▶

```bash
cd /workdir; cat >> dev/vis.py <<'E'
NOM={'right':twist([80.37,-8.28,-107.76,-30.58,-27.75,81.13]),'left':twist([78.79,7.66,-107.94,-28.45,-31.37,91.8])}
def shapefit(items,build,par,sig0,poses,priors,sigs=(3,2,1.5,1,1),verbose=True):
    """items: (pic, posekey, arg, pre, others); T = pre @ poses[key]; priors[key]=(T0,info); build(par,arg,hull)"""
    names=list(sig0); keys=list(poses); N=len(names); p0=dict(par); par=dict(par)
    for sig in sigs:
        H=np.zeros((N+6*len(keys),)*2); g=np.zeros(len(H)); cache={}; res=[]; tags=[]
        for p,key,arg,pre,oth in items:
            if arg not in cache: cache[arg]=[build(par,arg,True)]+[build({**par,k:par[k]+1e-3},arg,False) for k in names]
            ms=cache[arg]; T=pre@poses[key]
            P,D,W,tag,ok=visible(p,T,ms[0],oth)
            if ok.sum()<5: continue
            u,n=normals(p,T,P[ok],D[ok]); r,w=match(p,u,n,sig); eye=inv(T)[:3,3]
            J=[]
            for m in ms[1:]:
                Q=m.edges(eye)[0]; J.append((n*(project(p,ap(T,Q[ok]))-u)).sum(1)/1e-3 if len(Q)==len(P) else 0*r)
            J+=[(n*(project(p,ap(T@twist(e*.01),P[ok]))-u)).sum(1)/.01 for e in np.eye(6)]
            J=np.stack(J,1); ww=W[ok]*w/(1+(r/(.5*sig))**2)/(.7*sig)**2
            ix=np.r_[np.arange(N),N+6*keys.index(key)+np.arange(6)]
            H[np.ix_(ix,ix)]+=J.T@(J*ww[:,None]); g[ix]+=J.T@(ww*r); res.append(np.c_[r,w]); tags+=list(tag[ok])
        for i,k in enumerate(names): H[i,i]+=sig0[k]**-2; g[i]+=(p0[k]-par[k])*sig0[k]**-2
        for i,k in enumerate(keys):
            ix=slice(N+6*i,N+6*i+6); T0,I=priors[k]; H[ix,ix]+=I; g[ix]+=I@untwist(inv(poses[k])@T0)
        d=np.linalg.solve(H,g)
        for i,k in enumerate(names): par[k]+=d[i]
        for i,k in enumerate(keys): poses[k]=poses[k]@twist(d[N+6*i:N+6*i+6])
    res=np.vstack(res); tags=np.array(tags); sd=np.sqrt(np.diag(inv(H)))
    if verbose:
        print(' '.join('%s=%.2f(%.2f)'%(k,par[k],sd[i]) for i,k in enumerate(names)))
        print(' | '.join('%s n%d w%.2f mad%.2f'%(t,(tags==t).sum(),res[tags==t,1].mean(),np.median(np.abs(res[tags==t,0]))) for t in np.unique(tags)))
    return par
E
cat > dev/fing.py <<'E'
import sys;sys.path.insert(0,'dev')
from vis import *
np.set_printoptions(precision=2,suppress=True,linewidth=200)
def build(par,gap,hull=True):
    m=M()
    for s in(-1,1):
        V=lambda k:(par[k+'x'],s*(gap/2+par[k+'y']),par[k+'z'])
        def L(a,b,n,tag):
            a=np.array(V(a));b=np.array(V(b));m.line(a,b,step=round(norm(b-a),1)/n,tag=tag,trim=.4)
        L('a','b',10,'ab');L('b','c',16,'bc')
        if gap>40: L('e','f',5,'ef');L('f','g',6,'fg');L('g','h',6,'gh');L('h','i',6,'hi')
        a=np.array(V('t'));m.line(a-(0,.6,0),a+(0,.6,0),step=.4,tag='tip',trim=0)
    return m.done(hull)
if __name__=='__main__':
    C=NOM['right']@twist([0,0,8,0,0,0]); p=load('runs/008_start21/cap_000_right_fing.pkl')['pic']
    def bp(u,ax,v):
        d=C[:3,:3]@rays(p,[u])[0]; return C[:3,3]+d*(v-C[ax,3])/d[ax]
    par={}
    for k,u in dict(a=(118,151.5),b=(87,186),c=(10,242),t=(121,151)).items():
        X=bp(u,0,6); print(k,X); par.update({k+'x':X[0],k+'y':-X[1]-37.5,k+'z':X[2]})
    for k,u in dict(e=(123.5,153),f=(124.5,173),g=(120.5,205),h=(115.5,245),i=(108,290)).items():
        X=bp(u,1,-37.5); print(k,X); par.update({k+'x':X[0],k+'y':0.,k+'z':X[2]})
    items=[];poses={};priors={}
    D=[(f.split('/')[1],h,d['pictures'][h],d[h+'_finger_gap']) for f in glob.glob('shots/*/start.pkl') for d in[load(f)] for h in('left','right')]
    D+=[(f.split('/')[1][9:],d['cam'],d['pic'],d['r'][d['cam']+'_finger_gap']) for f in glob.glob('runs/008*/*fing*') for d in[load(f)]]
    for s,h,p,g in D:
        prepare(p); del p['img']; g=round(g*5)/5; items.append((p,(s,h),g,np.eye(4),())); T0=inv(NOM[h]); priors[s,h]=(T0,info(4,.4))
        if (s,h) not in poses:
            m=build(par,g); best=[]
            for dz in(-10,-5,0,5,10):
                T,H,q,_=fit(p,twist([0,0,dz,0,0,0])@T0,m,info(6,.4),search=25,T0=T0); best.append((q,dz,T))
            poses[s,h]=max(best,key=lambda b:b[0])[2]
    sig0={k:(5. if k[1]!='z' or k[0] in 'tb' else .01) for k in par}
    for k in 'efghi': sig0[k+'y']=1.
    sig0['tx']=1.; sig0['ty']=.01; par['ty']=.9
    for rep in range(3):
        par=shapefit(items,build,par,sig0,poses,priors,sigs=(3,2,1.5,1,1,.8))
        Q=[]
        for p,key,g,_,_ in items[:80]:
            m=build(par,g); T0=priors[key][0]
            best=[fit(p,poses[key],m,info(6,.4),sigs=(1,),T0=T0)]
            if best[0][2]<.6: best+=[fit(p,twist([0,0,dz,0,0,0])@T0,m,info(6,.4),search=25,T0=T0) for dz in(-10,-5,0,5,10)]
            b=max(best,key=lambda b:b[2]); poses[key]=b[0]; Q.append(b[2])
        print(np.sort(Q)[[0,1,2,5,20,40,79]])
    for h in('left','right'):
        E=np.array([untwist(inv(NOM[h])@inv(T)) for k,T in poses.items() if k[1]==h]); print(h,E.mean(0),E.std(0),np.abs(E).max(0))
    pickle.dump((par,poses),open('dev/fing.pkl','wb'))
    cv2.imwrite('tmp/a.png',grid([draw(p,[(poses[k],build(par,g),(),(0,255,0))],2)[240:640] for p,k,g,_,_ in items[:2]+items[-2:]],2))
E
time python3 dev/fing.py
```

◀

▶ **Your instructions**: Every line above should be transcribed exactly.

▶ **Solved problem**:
```bash
cd /workdir; cat >> dev/vis.py <<'E'
NOM={'right':twist([80.37,-8.28,-107.76,-30.58,-27.75,81.13]),'left':twist([78.79,7.66,-107.94,-28.45,-31.37,91.8])}
def shapefit(items,build,par,sig0,poses,priors,sigs=(3,2,1.5,1,1),verbose=True):
    """items: (pic, posekey, arg, pre, others); T = pre @ poses[key]; priors[key]=(T0,info); build(par,arg,hull)"""
    names=list(sig0); keys=list(poses); N=len(names); p0=dict(par); par=dict(par)
    for sig in sigs:
        H=np.zeros((N+6*len(keys),)*2); g=np.zeros(len(H)); cache={}; res=[]; tags=[]
        for p,key,arg,pre,oth in items:
            if arg not in cache: cache[arg]=[build(par,arg,True)]+[build({**par,k:par[k]+1e-3},arg,False) for k in names]
            ms=cache[arg]; T=pre@poses[key]
            P,D,W,tag,ok=visible(p,T,ms[0],oth)
            if ok.sum()<5: continue
            u,n=normals(p,T,P[ok],D[ok]); r,w=match(p,u,n,sig); eye=inv(T)[:3,3]
            J=[]
            for m in ms[1:]:
                Q=m.edges(eye)[0]; J.append((n*(project(p,ap(T,Q[ok]))-u)).sum(1)/1e-3 if len(Q)==len(P) else 0*r)
            J+=[(n*(project(p,ap(T@twist(e*.01),P[ok]))-u)).sum(1)/.01 for e in np.eye(6)]
            J=np.stack(J,1); ww=W[ok]*w/(1+(r/(.5*sig))**2)/(.7*sig)**2
            ix=np.r_[np.arange(N),N+6*keys.index(key)+np.arange(6)]
            H[np.ix_(ix,ix)]+=J.T@(J*ww[:,None]); g[ix]+=J.T@(ww*r); res.append(np.c_[r,w]); tags+=list(tag[ok])
        for i,k in enumerate(names): H[i,i]+=sig0[k]**-2; g[i]+=(p0[k]-par[k])*sig0[k]**-2
        for i,k in enumerate(keys):
            ix=slice(N+6*i,N+6*i+6); T0,I=priors[k]; H[ix,ix]+=I; g[ix]+=I@untwist(inv(poses[k])@T0)
        d=np.linalg.solve(H,g)
        for i,k in enumerate(names): par[k]+=d[i]
        for i,k in enumerate(keys): poses[k]=poses[k]@twist(d[N+6*i:N+6*i+6])
    res=np.vstack(res); tags=np.array(tags); sd=np.sqrt(np.diag(inv(H)))
    if verbose:
        print(' '.join('%s=%.2f(%.2f)'%(k,par[k],sd[i]) for i,k in enumerate(names)))
        print(' | '.join('%s n%d w%.2f mad%.2f'%(t,(tags==t).sum(),res[tags==t,1].mean(),np.median(np.abs(res[tags==t,0]))) for t in np.unique(tags)))
    return par
E
cat > dev/fing.py <<'E'
import sys;sys.path.insert(0,'dev')
from vis import *
np.set_printoptions(precision=2,suppress=True,linewidth=200)
def build(par,gap,hull=True):
    m=M()
    for s in(-1,1):
        V=lambda k:(par[k+'x'],s*(gap/2+par[k+'y']),par[k+'z'])
        def L(a,b,n,tag):
            a=np.array(V(a));b=np.array(V(b));m.line(a,b,step=round(norm(b-a),1)/n,tag=tag,trim=.4)
        L('a','b',10,'ab');L('b','c',16,'bc')
        if gap>40: L('e','f',5,'ef');L('f','g',6,'fg');L('g','h',6,'gh');L('h','i',6,'hi')
        a=np.array(V('t'));m.line(a-(0,.6,0),a+(0,.6,0),step=.4,tag='tip',trim=0)
    return m.done(hull)
if __name__=='__main__':
    C=NOM['right']@twist([0,0,8,0,0,0]); p=load('runs/008_start21/cap_000_right_fing.pkl')['pic']
    def bp(u,ax,v):
        d=C[:3,:3]@rays(p,[u])[0]; return C[:3,3]+d*(v-C[ax,3])/d[ax]
    par={}
    for k,u in dict(a=(118,151.5),b=(87,186),c=(10,242),t=(121,151)).items():
        X=bp(u,0,6); print(k,X); par.update({k+'x':X[0],k+'y':-X[1]-37.5,k+'z':X[2]})
    for k,u in dict(e=(123.5,153),f=(124.5,173),g=(120.5,205),h=(115.5,245),i=(108,290)).items():
        X=bp(u,1,-37.5); print(k,X); par.update({k+'x':X[0],k+'y':0.,k+'z':X[2]})
    items=[];poses={};priors={}
    D=[(f.split('/')[1],h,d['pictures'][h],d[h+'_finger_gap']) for f in glob.glob('shots/*/start.pkl') for d in[load(f)] for h in('left','right')]
    D+=[(f.split('/')[1][9:],d['cam'],d['pic'],d['r'][d['cam']+'_finger_gap']) for f in glob.glob('runs/008*/*fing*') for d in[load(f)]]
    for s,h,p,g in D:
        prepare(p); del p['img']; g=round(g*5)/5; items.append((p,(s,h),g,np.eye(4),())); T0=inv(NOM[h]); priors[s,h]=(T0,info(4,.4))
        if (s,h) not in poses:
            m=build(par,g); best=[]
            for dz in(-10,-5,0,5,10):
                T,H,q,_=fit(p,twist([0,0,dz,0,0,0])@T0,m,info(6,.4),search=25,T0=T0); best.append((q,dz,T))
            poses[s,h]=max(best,key=lambda b:b[0])[2]
    sig0={k:(5. if k[1]!='z' or k[0] in 'tb' else .01) for k in par}
    for k in 'efghi': sig0[k+'y']=1.
    sig0['tx']=1.; sig0['ty']=.01; par['ty']=.9
    for rep in range(3):
        par=shapefit(items,build,par,sig0,poses,priors,sigs=(3,2,1.5,1,1,.8))
        Q=[]
        for p,key,g,_,_ in items[:80]:
            m=build(par,g); T0=priors[key][0]
            best=[fit(p,poses[key],m,info(6,.4),sigs=(1,),T0=T0)]
            if best[0][2]<.6: best+=[fit(p,twist([0,0,dz,0,0,0])@T0,m,info(6,.4),search=25,T0=T0) for dz in(-10,-5,0,5,10)]
            b=max(best,key=lambda b:b[2]); poses[key]=b[0]; Q.append(b[2])
        print(np.sort(Q)[[0,1,2,5,20,40,79]])
    for h in('left','right'):
        E=np.array([untwist(inv(NOM[h])@inv(T)) for k,T in poses.items() if k[1]==h]); print(h,E.mean(0),E.std(0),np.abs(E).max(0))
    pickle.dump((par,poses),open('dev/fing.pkl','wb'))
    cv2.imwrite('tmp/a.png',grid([draw(p,[(poses[k],build(par,g),(),(0,255,0))],2)[240:640] for p,k,g,_,_ in items[:2]+items[-2:]],2))
E
time python3 dev/fing.py
```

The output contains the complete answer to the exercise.